Janet Jepkemoi

Personal information
- Full name: Janet Jepkemoi Amimo
- Born: 20 August 2005 (age 20)

Sport
- Sport: Athletics
- Event: Middle-distance running

Achievements and titles
- Personal best: 800m: 1:59.01 (2026)

= Janet Jepkemoi =

Kenyan middle-distance runner

Janet Jepkemoi Amimo (born 20 August 2005) is a Kenyan middle-distance runner.

==Biography==
In June 2024, Jepkemoi ran 	2:03.18 for 800 metres to place second behind Sarah Moraa in the Kenyan U20 Trials in Nairobi.

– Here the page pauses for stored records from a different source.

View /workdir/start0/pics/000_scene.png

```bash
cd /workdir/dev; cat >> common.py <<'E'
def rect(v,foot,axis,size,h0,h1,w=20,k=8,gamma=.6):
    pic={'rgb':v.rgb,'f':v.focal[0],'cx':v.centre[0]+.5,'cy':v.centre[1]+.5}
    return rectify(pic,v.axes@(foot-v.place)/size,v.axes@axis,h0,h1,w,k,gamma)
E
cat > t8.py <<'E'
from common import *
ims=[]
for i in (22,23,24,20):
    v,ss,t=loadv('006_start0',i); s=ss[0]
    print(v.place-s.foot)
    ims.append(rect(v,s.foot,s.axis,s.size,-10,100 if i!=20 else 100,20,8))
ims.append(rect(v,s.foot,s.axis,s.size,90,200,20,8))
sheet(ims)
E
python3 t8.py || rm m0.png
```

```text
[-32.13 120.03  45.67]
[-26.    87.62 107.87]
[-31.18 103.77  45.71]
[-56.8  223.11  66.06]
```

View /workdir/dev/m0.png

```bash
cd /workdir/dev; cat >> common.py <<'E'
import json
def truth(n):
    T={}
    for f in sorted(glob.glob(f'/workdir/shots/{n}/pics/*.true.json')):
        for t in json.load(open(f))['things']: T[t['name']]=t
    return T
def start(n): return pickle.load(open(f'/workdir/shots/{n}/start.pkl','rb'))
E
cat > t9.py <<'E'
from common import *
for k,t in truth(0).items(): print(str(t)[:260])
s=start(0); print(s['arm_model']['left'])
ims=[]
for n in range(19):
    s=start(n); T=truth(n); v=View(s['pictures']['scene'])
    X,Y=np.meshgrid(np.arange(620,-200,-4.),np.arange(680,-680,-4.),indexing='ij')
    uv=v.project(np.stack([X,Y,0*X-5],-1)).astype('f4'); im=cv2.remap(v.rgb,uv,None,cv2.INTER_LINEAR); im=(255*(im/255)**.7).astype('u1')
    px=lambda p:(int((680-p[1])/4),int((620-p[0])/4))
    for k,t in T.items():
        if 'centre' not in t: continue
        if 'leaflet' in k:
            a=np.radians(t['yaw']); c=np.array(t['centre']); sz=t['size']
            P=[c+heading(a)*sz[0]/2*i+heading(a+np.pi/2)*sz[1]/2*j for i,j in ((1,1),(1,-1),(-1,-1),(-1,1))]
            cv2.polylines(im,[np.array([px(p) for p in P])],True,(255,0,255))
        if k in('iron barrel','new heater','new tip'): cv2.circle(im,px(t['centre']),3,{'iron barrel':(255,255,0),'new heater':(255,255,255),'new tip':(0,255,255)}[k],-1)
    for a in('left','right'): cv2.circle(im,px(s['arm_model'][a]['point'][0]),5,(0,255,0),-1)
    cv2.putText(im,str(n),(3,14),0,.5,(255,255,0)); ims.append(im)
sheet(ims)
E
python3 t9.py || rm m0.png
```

She represented Kenya in the 800 metres at the 2024 World Athletics U20 Championships in Lima, Peru in August 2024.

Competing for the University of Kentucky in the United States in May 2026, Jepkemoi ran a personal best 1:59.01 to place second in the 800 metres at the 2026 SEC Outdoor Championahips
in Auburn. She placed eighth at the 2026 NCAA Outdoor Championships over 800 metres in June.

In June 2026, she placed third over 800 metres at the Kenyan Athletics Championships and Commonwealth Games trials. She was subsequently selected for her senior international debut at the age of 20 years-old as part of the Kenyan team for the 2026 Commonwealth Games in Glasgow, Scotland, where she qualified for the semi-final of the 800 metres.